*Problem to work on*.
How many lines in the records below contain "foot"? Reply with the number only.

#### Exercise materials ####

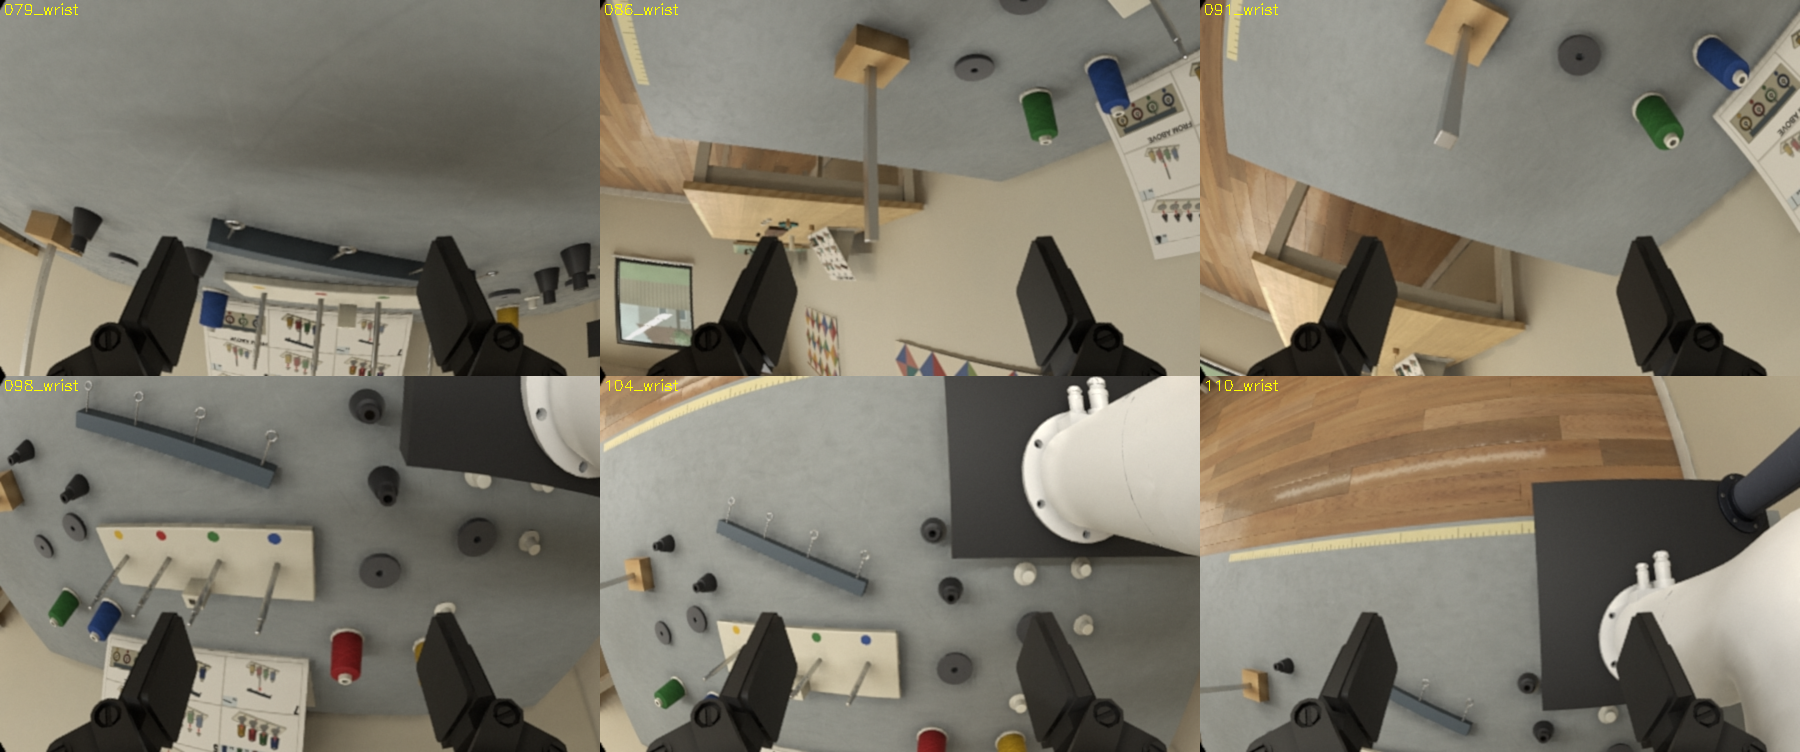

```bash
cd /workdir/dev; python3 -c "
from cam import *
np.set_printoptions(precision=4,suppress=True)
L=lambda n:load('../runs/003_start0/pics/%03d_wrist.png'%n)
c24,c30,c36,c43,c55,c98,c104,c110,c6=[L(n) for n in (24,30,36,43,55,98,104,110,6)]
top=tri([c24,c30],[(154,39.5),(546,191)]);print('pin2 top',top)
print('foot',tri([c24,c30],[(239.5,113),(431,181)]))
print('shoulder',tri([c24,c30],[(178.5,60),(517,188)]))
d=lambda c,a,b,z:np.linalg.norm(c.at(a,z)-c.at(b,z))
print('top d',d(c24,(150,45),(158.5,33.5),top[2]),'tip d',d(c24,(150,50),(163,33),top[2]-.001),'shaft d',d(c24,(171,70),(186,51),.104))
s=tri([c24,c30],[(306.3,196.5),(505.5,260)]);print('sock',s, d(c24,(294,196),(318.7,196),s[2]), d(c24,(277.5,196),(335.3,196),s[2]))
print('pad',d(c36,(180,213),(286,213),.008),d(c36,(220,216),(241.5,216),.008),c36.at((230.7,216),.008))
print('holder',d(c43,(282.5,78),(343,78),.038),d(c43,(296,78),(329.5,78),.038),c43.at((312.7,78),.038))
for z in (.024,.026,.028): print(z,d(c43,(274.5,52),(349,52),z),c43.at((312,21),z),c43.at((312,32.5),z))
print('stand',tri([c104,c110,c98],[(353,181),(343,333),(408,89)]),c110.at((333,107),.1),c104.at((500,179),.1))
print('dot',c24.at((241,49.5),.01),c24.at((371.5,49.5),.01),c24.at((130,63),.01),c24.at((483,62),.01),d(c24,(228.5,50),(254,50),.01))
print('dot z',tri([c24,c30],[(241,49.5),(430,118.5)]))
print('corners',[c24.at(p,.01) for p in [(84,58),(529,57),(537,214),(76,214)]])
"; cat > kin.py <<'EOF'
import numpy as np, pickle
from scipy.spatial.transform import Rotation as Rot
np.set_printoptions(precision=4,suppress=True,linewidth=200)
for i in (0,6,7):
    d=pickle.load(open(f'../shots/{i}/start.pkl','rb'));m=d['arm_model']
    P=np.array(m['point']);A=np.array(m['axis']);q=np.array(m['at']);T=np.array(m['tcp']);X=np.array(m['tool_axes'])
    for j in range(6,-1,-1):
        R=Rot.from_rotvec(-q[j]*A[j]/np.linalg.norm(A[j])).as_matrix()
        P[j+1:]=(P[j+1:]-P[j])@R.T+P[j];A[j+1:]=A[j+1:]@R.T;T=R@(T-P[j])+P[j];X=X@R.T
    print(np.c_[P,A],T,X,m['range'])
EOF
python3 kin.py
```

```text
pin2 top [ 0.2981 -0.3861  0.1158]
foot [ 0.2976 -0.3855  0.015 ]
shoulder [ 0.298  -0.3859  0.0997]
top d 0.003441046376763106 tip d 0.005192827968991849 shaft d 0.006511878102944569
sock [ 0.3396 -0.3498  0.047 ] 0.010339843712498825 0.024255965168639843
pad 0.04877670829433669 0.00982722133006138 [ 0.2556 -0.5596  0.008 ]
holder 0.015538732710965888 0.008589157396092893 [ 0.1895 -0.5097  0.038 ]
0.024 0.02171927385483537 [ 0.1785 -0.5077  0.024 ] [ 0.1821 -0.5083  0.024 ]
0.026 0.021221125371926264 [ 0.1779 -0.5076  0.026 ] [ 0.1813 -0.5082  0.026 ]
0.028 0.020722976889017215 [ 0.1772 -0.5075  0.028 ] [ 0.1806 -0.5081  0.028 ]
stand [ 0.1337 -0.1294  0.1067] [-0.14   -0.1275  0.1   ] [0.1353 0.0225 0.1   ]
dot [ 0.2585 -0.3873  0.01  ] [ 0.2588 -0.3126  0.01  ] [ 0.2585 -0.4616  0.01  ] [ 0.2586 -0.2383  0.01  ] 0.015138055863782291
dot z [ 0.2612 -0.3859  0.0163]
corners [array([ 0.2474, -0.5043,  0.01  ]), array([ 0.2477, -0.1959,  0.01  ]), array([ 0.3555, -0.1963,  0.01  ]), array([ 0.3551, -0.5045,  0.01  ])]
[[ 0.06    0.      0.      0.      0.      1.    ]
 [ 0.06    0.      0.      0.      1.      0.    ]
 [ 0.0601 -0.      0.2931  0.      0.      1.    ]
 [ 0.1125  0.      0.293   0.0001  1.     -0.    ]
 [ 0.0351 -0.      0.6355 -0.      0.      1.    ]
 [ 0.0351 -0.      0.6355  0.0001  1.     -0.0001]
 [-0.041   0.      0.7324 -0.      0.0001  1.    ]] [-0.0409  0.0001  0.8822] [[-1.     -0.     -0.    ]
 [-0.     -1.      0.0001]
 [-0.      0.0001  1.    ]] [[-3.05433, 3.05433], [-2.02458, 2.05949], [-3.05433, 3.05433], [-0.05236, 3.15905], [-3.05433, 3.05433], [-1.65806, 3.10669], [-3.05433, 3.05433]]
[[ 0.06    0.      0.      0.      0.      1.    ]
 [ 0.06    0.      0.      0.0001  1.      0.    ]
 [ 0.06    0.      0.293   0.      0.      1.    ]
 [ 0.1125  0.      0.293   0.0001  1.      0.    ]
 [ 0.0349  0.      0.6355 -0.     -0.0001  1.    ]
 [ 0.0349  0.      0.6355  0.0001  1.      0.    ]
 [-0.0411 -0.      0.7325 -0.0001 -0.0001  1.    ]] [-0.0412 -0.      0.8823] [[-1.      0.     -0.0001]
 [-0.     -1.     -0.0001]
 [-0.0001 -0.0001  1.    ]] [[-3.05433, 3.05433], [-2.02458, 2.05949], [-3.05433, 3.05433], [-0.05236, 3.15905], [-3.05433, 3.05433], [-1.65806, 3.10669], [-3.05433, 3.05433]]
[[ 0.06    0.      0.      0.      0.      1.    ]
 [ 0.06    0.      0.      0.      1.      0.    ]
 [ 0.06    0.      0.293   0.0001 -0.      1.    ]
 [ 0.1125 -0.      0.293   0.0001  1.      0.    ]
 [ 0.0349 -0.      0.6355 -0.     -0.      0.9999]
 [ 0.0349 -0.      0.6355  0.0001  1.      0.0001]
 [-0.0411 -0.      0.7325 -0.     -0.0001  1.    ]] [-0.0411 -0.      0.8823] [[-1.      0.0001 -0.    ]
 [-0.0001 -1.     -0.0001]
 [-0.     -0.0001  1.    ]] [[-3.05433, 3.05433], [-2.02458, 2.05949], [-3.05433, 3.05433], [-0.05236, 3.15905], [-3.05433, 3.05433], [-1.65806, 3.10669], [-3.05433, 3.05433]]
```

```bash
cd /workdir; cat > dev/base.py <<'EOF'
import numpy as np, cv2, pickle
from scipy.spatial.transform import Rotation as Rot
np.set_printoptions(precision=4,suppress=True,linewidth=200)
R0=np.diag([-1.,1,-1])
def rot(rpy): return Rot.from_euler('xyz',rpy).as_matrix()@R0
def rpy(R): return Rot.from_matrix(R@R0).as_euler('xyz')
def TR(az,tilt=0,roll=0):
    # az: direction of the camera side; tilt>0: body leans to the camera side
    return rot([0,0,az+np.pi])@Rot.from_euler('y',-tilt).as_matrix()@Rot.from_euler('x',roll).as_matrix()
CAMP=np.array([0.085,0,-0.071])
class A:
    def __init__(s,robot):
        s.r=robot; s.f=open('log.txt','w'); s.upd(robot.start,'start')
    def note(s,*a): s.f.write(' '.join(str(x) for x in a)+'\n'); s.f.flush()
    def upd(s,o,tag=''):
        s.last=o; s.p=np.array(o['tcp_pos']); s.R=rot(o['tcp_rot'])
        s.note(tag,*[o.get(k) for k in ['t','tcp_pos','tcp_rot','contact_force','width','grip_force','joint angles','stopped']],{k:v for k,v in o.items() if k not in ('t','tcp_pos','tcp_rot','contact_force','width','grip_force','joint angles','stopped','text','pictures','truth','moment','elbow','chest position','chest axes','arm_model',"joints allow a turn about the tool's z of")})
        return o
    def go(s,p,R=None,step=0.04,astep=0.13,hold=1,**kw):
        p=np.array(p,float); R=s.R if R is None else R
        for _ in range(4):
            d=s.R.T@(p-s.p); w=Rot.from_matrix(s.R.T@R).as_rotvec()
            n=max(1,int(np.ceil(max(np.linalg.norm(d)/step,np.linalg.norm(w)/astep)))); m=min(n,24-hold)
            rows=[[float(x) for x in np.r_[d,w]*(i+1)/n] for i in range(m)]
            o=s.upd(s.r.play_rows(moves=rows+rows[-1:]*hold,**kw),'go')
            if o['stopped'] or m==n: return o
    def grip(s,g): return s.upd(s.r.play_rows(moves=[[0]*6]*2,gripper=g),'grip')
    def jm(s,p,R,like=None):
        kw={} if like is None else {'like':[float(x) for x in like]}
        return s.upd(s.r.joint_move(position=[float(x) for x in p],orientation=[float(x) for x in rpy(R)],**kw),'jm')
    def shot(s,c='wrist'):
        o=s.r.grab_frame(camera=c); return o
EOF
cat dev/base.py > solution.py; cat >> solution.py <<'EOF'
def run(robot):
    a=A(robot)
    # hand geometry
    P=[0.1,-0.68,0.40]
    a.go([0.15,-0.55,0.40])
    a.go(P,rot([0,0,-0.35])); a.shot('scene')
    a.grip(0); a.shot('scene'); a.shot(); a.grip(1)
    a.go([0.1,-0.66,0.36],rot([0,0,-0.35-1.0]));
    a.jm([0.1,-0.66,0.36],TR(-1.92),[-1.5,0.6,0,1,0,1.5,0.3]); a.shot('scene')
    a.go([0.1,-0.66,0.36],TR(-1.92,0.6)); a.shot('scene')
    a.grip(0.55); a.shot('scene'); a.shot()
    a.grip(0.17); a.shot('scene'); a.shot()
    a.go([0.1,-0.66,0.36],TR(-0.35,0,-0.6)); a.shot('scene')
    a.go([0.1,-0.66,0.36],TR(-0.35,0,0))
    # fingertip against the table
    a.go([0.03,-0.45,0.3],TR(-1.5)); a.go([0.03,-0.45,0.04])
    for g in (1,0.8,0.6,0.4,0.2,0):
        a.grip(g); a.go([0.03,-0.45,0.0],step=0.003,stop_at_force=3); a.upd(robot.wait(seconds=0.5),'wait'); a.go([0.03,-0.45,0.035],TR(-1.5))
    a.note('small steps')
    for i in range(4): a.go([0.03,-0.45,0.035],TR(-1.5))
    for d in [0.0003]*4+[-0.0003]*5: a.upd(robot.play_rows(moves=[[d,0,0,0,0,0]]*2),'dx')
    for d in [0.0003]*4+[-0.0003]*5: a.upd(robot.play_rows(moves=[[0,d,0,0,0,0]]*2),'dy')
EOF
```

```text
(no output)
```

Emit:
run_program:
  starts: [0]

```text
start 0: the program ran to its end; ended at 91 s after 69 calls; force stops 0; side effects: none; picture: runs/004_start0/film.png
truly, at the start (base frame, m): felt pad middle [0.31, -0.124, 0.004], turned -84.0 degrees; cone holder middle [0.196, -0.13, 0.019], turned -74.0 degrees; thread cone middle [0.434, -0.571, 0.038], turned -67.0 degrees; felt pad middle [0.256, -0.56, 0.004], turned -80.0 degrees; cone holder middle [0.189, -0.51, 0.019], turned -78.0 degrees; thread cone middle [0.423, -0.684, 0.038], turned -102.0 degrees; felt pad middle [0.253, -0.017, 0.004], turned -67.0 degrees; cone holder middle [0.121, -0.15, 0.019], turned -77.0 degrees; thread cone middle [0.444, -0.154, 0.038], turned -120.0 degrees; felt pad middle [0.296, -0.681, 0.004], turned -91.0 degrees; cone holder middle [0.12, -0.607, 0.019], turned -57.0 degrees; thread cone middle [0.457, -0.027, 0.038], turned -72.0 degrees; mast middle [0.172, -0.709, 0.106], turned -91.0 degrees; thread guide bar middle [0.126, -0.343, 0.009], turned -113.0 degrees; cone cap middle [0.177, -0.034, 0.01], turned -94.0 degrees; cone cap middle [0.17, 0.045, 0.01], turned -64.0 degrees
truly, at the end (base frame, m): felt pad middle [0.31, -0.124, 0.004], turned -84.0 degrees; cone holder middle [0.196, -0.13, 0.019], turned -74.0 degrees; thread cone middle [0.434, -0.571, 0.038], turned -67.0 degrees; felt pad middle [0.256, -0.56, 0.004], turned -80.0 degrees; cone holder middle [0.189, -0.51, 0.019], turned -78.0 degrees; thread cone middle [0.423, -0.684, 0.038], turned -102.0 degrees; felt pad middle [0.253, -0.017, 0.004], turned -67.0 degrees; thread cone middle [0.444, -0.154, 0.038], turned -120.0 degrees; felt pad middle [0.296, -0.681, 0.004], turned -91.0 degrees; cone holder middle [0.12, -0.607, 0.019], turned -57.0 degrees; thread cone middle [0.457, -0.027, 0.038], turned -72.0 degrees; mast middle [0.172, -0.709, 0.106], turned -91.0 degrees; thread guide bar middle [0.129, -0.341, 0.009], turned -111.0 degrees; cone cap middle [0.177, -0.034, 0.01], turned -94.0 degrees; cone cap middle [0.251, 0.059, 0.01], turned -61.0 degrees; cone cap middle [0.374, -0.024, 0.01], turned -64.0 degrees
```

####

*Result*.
2